Fidgeting with my fingers on my thigh, emotionally preparing for the worst case scenario.
“So …,”the doctor had done reading my reports and looked at me. “Everything is fine. HIV status is negative…,”A huge relief rushed over me like a Tsunami. Thank God! “but you have Chlamydia.” My wave of relief took a U-turn.
“What?!” I was astonished momentarily.
“It is the most common type of STD. Symptoms are rarely detected. But no to worry so much about it. It is treatable. Anyone who has unprotected sex will likely to have this. As long as you remember to consume the prescribed antibiotic, then you are good to go.” He smiled.
I knew about Chlamydia. It does not often show symptoms as far as I know. It is definitely treatable. Thank God I did not have serious STD that required lengthy treatment that cost a hefty amount.

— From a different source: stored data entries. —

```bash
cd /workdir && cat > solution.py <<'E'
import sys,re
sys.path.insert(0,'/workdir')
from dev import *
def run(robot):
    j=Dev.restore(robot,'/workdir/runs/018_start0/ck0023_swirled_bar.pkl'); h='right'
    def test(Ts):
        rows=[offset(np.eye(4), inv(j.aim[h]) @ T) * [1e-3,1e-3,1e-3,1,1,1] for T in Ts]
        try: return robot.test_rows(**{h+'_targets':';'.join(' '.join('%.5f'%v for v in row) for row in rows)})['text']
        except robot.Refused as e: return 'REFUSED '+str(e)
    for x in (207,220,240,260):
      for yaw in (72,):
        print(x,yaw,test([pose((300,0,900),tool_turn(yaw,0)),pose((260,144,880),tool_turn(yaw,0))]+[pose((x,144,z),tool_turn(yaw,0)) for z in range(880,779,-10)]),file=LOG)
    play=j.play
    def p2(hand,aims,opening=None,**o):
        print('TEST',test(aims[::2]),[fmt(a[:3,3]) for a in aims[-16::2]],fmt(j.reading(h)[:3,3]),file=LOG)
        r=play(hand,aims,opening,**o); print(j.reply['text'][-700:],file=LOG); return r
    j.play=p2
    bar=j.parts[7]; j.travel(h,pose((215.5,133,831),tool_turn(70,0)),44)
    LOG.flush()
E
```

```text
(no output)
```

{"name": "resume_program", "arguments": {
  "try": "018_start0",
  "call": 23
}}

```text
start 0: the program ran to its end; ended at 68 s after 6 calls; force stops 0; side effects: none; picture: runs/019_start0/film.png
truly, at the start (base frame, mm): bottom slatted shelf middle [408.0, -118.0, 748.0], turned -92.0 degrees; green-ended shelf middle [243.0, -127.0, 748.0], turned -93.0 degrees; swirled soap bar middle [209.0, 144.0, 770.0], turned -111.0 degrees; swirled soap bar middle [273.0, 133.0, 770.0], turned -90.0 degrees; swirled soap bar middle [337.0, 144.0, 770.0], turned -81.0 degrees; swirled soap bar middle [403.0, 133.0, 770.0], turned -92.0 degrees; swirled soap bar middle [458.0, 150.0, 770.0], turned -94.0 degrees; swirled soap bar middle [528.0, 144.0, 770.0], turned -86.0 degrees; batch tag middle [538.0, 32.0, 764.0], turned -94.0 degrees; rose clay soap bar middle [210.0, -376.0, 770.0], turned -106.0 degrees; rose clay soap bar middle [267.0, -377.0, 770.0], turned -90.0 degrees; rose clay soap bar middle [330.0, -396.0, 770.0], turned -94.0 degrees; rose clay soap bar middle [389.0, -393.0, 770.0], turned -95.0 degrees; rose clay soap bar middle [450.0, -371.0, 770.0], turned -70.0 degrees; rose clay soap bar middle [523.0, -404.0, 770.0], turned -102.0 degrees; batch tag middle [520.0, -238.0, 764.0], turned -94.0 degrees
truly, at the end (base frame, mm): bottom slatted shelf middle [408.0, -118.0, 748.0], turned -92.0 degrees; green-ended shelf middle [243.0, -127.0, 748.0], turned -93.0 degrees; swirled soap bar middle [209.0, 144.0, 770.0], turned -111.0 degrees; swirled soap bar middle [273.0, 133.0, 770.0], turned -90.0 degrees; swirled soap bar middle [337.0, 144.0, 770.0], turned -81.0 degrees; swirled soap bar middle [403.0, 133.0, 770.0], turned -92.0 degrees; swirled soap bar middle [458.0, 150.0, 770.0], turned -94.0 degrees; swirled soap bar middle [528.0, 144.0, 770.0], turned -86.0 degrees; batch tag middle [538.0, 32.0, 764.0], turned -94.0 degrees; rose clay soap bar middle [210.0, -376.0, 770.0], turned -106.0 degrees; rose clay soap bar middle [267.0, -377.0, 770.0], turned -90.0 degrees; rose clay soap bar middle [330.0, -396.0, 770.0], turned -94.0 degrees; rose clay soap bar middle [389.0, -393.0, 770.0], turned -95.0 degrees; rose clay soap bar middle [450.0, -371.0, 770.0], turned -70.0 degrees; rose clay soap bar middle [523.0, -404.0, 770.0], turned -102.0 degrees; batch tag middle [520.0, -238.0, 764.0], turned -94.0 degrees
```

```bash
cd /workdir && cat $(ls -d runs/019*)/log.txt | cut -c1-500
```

After I paid for and obtained my medication, I walked out from the entrance of the hospital toward my car. Along the way I saw a trashcan, I threw my medical reports and bill off for my own good. And never looked back. I was not going to leave any trace behind. It’s between me and the hospital.

Today
I was debating whether should I blog this down. I do not feel ashamed of getting what I deserve. I deserve what I have done as a consequence.
I started writing this 2 days ago. I had zero clue of how to start writing this down.
Courageously typing away what happened for the past 2 days. So here I am .. feeling hopeful and optimistic.